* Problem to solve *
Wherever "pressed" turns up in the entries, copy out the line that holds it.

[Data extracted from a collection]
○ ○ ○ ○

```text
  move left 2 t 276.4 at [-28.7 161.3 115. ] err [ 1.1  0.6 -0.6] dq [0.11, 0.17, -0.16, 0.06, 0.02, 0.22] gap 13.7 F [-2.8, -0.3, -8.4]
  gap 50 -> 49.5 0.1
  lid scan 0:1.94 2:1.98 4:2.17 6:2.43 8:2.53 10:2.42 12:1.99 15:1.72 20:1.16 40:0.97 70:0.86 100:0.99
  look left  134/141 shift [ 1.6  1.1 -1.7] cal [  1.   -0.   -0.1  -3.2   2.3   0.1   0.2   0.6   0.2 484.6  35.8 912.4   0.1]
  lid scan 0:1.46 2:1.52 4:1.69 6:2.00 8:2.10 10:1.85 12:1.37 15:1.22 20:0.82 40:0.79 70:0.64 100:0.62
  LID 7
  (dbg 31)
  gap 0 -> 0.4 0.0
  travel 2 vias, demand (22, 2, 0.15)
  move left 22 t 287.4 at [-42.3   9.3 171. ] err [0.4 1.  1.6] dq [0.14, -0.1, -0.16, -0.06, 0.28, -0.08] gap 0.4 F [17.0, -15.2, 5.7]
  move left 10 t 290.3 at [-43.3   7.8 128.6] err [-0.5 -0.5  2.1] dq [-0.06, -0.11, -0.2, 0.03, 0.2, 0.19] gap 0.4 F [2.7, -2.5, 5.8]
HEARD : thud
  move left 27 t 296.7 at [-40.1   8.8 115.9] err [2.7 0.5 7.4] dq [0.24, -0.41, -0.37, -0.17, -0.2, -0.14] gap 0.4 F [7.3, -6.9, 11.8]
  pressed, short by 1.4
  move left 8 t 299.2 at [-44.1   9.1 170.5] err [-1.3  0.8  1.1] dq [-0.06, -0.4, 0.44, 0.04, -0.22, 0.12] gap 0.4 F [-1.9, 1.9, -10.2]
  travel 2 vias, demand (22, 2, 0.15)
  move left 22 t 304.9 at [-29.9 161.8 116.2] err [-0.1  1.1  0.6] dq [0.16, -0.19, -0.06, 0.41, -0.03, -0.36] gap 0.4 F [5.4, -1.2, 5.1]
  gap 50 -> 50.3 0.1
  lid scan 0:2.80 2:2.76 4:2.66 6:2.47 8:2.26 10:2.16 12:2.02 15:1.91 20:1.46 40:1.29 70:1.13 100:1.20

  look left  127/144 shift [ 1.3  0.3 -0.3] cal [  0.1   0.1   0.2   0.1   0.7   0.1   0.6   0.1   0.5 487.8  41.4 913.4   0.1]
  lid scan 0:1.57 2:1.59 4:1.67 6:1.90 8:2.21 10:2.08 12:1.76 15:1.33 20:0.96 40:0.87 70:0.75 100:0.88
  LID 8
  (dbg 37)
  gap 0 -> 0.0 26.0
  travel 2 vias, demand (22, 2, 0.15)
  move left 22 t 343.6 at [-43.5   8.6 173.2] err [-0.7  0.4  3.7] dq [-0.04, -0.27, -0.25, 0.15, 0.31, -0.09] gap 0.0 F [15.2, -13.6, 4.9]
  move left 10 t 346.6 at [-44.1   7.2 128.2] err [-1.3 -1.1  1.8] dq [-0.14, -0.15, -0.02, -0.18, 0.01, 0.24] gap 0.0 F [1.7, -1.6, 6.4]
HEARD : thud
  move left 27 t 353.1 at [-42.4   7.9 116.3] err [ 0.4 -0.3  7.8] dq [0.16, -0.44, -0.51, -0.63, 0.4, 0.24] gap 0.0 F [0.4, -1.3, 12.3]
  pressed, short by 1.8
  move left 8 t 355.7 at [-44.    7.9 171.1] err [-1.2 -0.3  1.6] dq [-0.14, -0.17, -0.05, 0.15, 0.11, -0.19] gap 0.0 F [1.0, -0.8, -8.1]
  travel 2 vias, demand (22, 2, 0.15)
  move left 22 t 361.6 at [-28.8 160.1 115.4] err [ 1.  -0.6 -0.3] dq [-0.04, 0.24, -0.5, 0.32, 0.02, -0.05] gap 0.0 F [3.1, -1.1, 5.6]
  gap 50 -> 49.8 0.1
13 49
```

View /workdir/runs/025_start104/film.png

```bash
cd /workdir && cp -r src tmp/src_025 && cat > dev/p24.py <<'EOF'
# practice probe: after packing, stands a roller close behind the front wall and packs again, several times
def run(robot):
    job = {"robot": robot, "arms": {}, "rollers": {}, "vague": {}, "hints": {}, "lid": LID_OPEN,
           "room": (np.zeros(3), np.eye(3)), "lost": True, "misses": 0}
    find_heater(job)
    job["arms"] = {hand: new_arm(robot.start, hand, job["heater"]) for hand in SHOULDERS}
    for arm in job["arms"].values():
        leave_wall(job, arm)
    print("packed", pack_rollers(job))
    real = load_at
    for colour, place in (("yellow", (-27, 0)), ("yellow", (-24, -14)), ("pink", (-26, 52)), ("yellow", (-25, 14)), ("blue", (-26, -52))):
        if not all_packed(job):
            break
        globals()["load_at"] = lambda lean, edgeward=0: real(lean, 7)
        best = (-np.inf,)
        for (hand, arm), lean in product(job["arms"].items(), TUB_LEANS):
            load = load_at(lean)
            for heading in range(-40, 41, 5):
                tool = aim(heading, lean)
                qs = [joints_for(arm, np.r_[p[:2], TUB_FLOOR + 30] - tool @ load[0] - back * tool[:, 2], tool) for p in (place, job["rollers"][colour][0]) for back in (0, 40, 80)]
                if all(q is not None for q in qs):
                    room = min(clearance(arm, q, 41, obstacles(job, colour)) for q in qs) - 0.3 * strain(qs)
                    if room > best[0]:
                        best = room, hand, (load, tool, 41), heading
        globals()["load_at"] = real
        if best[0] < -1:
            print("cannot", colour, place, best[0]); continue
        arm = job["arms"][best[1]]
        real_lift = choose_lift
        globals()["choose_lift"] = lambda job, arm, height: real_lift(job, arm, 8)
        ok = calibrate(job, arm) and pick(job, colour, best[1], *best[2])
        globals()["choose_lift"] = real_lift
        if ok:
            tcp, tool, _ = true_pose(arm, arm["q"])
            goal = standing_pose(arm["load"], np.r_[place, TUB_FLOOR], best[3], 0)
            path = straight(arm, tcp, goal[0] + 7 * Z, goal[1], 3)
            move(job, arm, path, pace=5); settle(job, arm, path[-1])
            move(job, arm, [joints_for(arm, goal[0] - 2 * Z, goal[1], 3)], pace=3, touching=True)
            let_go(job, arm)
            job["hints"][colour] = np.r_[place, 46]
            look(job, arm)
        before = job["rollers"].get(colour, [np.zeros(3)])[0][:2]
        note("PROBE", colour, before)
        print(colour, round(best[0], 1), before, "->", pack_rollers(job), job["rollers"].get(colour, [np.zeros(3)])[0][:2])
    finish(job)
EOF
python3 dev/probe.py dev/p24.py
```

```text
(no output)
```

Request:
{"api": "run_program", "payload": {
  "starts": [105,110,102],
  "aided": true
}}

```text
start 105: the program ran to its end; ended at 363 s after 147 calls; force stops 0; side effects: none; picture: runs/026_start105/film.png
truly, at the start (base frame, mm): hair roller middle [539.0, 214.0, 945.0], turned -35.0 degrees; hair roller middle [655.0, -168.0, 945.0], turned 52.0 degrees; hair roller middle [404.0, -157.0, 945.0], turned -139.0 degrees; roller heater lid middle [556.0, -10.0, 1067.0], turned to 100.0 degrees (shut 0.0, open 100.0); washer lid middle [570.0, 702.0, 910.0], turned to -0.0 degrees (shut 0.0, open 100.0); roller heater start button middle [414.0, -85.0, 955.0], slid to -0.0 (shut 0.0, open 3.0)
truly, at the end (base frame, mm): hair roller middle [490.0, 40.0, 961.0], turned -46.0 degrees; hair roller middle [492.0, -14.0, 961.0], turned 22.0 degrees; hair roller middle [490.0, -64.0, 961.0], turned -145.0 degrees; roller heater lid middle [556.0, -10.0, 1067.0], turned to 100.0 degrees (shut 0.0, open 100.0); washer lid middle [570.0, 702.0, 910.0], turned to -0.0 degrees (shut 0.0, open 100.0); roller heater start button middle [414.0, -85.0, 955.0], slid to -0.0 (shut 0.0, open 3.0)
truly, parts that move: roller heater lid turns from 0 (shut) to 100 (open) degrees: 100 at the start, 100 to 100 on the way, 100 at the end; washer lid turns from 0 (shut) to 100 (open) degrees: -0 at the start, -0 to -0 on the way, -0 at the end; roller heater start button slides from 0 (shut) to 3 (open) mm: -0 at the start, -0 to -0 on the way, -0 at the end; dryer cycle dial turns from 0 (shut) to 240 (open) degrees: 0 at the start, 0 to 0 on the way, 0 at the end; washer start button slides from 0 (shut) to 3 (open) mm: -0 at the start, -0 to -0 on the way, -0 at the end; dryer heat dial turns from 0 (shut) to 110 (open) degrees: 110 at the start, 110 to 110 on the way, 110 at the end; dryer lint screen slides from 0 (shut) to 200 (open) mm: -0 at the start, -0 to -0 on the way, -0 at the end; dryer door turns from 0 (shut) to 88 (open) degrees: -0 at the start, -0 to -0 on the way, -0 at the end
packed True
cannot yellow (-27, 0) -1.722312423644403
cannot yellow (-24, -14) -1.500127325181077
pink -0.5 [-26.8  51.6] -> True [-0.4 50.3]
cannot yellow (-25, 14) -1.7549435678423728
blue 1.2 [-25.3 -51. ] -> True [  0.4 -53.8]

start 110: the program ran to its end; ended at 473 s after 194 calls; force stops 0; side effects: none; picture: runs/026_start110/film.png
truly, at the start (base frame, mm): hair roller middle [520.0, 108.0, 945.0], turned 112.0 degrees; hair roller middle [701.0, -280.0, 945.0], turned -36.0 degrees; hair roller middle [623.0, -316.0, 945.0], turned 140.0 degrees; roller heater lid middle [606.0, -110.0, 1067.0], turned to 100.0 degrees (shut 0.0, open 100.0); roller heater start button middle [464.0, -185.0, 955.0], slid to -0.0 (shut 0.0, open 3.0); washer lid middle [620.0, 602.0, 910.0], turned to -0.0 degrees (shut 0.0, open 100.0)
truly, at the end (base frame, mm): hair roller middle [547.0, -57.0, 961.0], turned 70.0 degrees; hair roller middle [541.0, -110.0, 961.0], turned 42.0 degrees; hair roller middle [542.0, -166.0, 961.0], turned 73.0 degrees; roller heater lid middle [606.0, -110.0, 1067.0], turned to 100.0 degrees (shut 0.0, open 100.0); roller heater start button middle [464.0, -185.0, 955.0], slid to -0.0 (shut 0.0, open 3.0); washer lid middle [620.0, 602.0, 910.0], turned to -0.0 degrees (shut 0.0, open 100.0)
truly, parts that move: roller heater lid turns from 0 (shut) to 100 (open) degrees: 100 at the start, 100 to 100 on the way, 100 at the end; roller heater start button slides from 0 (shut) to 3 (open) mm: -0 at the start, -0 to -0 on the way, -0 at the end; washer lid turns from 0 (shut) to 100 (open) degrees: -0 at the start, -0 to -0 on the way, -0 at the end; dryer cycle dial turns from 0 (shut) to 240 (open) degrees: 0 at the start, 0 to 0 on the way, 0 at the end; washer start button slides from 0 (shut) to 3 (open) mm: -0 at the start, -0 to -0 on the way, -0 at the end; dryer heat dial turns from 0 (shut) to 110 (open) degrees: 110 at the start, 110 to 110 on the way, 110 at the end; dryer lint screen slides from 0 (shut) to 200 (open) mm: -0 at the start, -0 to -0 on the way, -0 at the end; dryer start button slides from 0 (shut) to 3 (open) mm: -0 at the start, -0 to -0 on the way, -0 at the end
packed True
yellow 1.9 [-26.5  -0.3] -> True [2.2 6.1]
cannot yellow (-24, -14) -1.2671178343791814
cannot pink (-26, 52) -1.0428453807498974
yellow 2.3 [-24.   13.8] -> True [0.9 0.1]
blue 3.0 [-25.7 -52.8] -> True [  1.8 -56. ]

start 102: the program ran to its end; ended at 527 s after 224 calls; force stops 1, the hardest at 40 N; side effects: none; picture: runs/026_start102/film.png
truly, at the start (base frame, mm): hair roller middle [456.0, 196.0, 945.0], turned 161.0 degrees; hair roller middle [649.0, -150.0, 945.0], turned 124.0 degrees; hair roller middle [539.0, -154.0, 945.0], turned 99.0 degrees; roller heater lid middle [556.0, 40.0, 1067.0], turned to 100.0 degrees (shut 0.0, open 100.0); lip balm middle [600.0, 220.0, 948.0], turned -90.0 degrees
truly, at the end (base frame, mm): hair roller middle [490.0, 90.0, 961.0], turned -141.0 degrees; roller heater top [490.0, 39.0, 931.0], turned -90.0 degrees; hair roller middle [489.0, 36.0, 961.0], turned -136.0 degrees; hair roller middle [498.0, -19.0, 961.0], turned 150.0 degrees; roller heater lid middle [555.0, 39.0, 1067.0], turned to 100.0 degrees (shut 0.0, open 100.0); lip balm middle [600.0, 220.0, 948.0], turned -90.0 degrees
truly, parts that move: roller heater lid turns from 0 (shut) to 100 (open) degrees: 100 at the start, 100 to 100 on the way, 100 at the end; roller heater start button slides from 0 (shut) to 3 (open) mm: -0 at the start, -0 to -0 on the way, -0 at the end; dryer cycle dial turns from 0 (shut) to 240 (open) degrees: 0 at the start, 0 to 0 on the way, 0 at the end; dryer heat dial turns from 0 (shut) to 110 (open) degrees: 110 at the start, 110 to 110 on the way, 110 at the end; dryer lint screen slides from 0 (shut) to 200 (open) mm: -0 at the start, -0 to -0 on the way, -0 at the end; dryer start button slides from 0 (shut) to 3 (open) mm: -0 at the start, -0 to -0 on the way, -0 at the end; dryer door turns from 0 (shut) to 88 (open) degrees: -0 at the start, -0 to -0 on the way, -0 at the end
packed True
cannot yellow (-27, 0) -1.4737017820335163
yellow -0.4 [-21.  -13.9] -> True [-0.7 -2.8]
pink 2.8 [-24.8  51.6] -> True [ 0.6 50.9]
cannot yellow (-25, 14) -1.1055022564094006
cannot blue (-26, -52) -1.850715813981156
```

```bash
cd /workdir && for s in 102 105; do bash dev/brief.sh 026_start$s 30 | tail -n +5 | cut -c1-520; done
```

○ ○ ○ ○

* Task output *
  pressed, short by 1.4
  pressed, short by 1.8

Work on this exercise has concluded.